Брейд одним глотком отпил полстакана сразу. Он отрывисто закашлялся, но ему стало легче.

— По-видимому, он взял для опыта цианистый натрий вместо ацетата.

О дальнейших разъяснениях он не заботился. Дорис успела привыкнуть к специальной терминологии за долгие годы своей жизни с мужем-химиком.

— Лу, это действительно ужасно, но в конце концов ты ведь за это нисколько не отвечаешь?

Брейд упорно смотрел на стакан.

— Нет, нет, конечно. — И добавил: — Интересно, что сказал Кэп Энсон, когда не застал меня дома? Представляю, как он рассердился.

Но Дорис отмахнулась:

— Я его даже не видела, он разговаривал на улице с Джинни.

— Так рассвирепел, что и в дом не зашел. Хм!

— Сейчас не до Кэпа. Что сказал профессор Литлби?

— Ничего не сказал, дорогая.

— Что бы ни случилось, мы идем к нему в субботу вечером.

Брейд, не глядя на нее, сморщил лоб:

— Ты считаешь, что мы должны идти?

— Разумеется. Как всегда. Боже мой, Лу, все это очень печально, но не надевать же нам траур, не правда ли? — Она прищелкнула языком. — Этот молодчик всем доставлял одни неприятности.

— Ну, Дорис…

— Отто Ранке так тебе и говорил, когда ты принимал Ральфа.

— Вряд ли Ранке мог предвидеть что-нибудь подобное, — сказал Брейд спокойно.

Ранке был первым научным руководителем Ральфа Нейфилда. Как правило, аспирант выбирал себе руководителя сам. Предварительно побеседовав с преподавателями, он примыкал к тому, чья область работы казалась наиболее интересной, или же к тому, кто располагал наиболее щедрым списком государственных субсидий.

И Нейфилд выбрал профессора Ранке.

Но выбор оказался не из удачных. Обычно профессор поддерживает всех своих учеников и считает своим долгом (даже если впоследствии сам сожалеет об этом) не отступаться от них до самого конца — до получения степени либо до безнадежного провала. Однако профессор Ранке отнюдь не считал себя обязанным подчиняться правилам, ограничивающим его власть. Если аспирант его лично не устраивал, он поднимал шум и избавлялся от юнца.

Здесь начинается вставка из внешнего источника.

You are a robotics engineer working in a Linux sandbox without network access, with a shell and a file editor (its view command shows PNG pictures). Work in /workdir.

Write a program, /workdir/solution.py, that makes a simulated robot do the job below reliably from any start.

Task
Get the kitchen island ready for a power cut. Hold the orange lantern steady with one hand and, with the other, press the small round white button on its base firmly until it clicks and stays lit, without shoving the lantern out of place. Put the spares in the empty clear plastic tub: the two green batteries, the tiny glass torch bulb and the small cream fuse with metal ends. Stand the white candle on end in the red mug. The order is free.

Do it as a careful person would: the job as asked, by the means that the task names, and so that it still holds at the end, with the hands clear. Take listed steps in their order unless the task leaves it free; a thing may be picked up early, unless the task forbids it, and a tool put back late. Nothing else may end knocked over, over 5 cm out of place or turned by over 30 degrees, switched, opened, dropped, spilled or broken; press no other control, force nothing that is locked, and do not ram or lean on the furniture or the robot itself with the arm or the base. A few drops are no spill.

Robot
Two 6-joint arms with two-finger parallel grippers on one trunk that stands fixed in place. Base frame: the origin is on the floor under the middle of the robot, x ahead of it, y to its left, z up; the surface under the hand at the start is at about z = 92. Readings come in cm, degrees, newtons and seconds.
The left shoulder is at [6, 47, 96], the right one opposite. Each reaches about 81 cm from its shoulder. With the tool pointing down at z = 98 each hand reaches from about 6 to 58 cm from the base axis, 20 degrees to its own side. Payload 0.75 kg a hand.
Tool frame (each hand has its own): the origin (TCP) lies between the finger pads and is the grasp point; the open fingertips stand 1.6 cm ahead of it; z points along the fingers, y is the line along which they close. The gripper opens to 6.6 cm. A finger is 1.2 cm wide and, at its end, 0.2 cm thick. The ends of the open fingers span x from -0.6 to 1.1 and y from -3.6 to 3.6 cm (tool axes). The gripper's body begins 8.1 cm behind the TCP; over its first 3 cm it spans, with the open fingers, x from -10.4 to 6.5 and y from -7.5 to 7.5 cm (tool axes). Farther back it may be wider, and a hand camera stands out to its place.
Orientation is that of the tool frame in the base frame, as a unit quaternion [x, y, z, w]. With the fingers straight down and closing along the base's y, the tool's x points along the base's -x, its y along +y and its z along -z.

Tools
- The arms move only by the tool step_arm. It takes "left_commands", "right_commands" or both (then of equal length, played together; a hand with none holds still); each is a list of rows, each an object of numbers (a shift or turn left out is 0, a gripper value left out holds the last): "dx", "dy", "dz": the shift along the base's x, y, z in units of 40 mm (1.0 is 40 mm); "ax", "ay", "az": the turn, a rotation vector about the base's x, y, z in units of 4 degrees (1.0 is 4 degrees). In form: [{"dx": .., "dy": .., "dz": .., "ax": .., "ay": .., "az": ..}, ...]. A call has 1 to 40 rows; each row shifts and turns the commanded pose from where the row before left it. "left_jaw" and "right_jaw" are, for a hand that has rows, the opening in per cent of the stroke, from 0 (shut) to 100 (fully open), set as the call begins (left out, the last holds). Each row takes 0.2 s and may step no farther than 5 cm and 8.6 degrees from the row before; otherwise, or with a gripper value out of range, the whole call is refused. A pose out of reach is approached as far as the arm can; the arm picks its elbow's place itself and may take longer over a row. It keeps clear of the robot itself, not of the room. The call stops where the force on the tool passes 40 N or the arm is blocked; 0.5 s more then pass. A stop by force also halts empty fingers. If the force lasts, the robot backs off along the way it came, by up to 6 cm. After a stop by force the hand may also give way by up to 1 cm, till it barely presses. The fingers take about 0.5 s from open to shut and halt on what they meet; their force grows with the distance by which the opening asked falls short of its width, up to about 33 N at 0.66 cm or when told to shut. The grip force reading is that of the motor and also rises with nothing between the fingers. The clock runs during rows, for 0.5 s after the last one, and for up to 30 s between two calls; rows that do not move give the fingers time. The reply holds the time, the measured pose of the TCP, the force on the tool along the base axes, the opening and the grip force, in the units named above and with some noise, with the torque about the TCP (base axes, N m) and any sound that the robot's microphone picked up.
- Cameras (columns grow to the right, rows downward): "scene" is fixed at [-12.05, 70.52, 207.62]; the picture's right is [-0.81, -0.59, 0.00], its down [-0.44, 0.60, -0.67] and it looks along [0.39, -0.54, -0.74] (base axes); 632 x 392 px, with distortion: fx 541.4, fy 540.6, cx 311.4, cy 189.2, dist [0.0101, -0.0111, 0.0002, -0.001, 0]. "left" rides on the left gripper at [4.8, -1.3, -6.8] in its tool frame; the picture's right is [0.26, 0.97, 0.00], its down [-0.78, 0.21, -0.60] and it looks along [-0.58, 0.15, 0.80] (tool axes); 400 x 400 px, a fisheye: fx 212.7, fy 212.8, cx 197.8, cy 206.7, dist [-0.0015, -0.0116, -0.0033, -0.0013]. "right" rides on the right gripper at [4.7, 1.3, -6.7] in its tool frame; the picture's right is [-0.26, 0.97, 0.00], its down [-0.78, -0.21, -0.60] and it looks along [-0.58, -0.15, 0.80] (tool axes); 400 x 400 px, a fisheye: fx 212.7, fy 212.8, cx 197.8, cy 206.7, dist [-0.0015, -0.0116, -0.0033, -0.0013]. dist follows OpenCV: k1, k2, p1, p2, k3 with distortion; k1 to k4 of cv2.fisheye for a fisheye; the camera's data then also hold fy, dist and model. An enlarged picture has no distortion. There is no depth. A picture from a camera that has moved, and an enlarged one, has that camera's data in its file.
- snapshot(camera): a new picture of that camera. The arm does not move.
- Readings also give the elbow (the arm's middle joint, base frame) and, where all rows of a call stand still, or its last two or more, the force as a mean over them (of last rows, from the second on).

Этот низенький, полный человек считался ведущим физико-химиком факультета… Над ушами у него торчали пучки седых волос, а между ними простиралась розовая пустыня. Он был обладателем многих наград и почетных званий и единственной надеждой факультета на Нобелевскую премию — когда-нибудь в будущем. Его резкая прямота и сварливость стали притчей во языцех, хотя Брейду всегда казалось, что за свойственными ему постоянным глумлением и вспышками ярости кроется известная осмотрительность. В конце концов это объясняли темпераментом гения, причем чаще всего о гениальности говорили именно те, кто смутно подозревал, что разобраться в этом человеке до конца не так просто. Однако Нейфилд в силу своего скверного характера не терпел скверного характера других, даже вышестоящих. Не прошло и месяца, как он расстался со своим руководителем и, тут же отправившись к Брейду, попросился к нему в вассалы.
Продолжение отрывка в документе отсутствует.